The overriding goal in designing Austral was fits-in-head simplicity, and I think this was accomplished. The linearity checking algorithm is a page of text, the corresponding code is less than 1k lines of code. The concepts and rules are simple enough that anyone can understand them, and essentially run the algorithm in their head while reading the code.

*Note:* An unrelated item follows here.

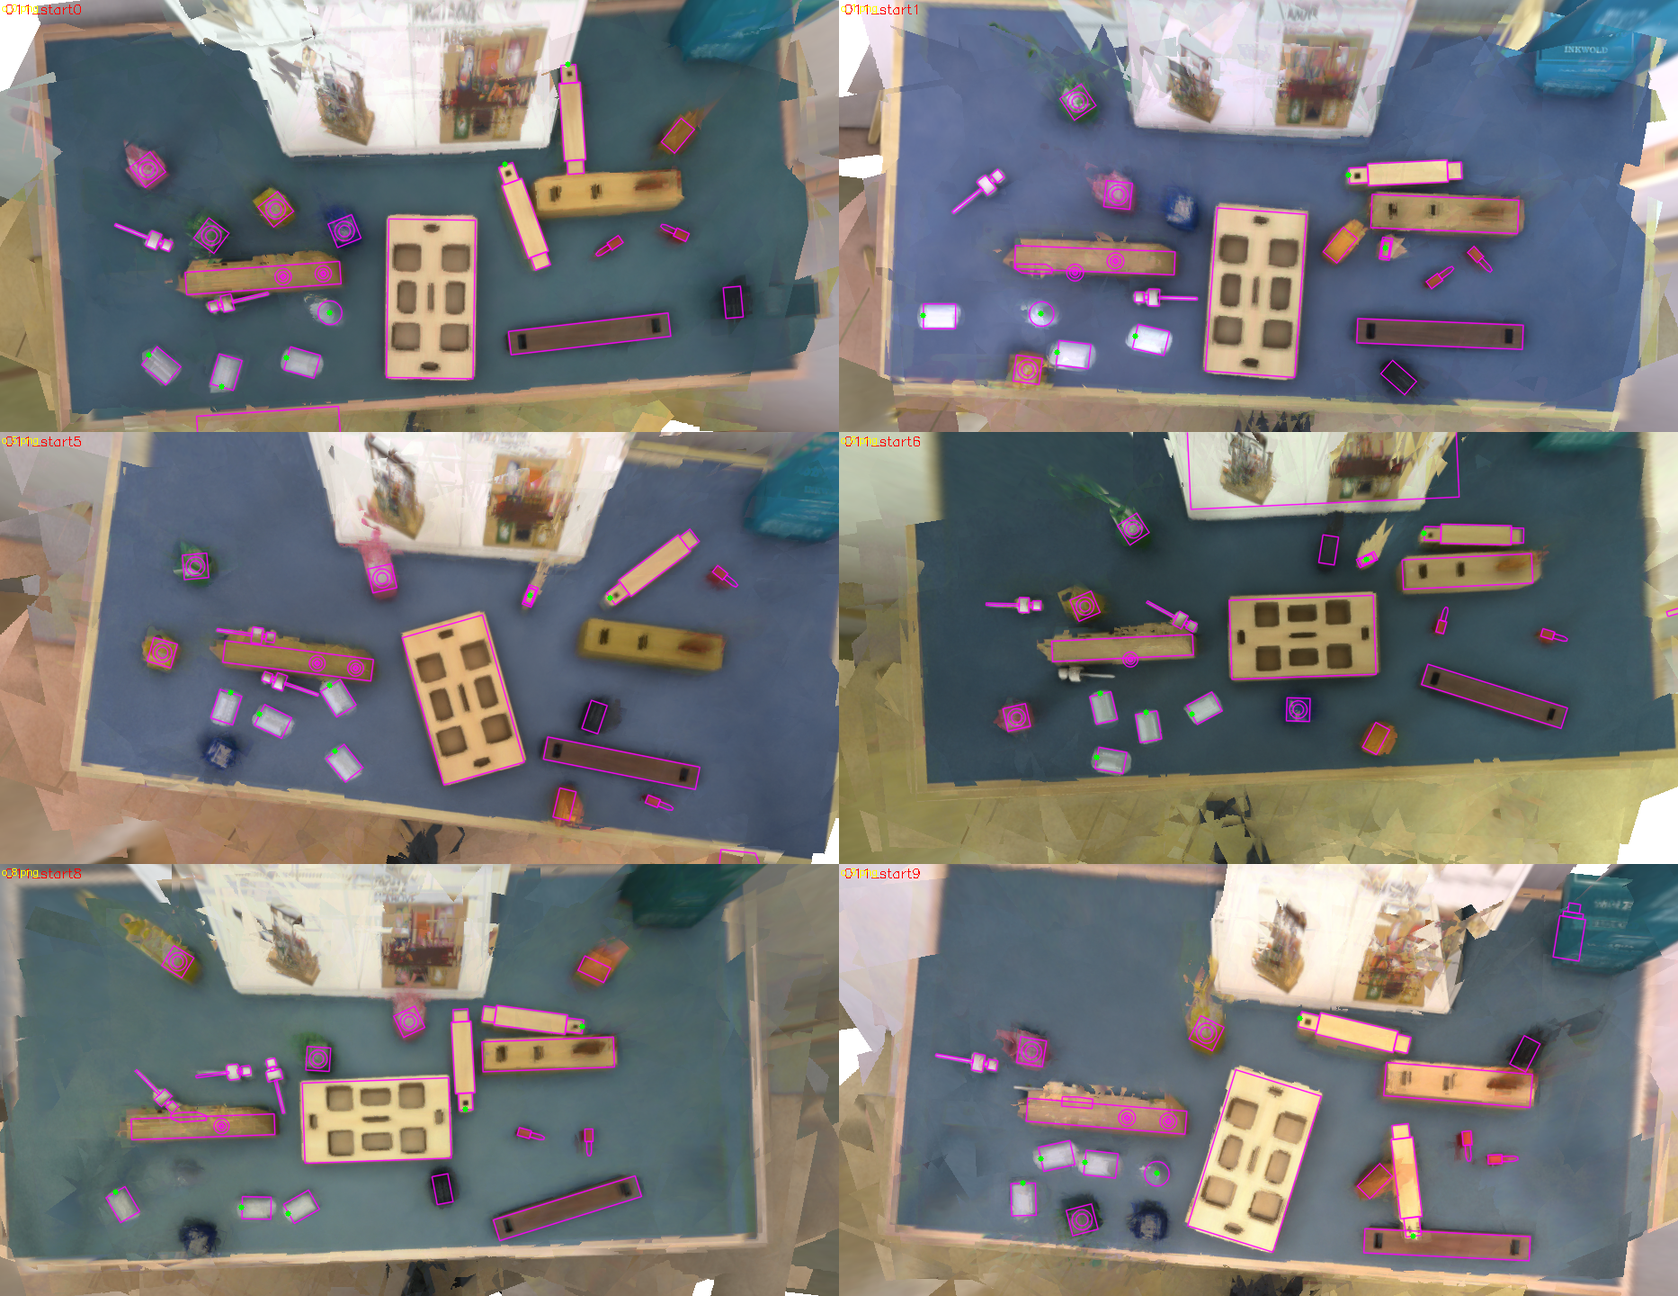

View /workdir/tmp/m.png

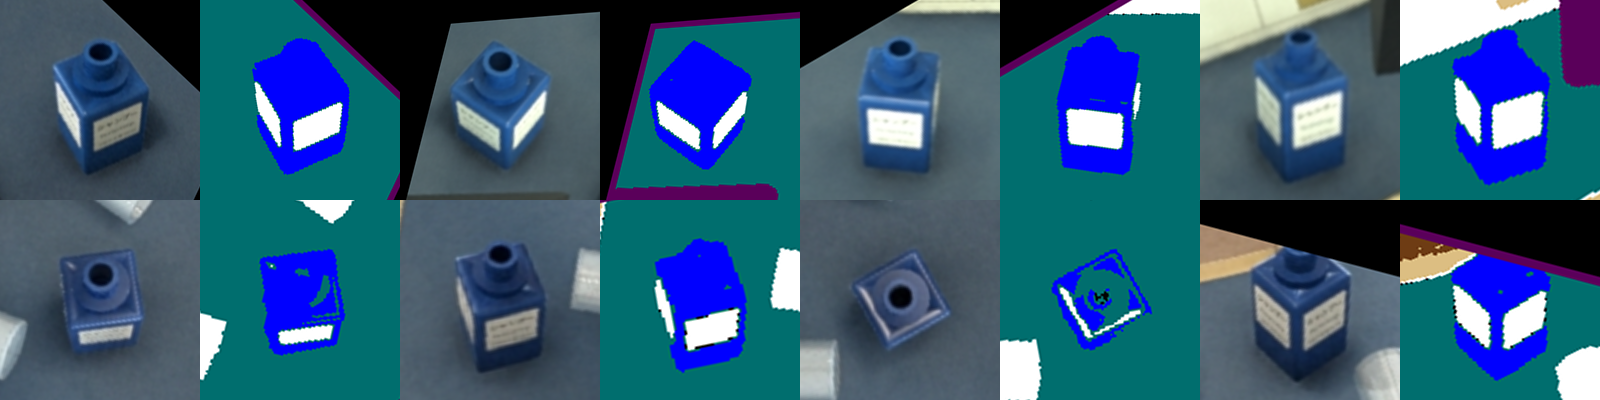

And, importantly: the rules are static, so that you learn them once, and can apply the same rules in perpetuity, just like a type system.

Footnotes

  1. But we are allowed to use record accesses to free values inside linear types. So why can’t we do list.length? You could do this within the same module that defines List, but for opaque types (which data structures generally should be), their contents cannot be accessed from other modules except through the public API. 

  2. The type parameters of a generic function can be constrained to accept only types in the linear universe, or only types in the free universe, or, for more general code, they can accept types from either universe but treatment as if they were linear, since that’s the lowest common denominator behaviour. Hence “linearish”.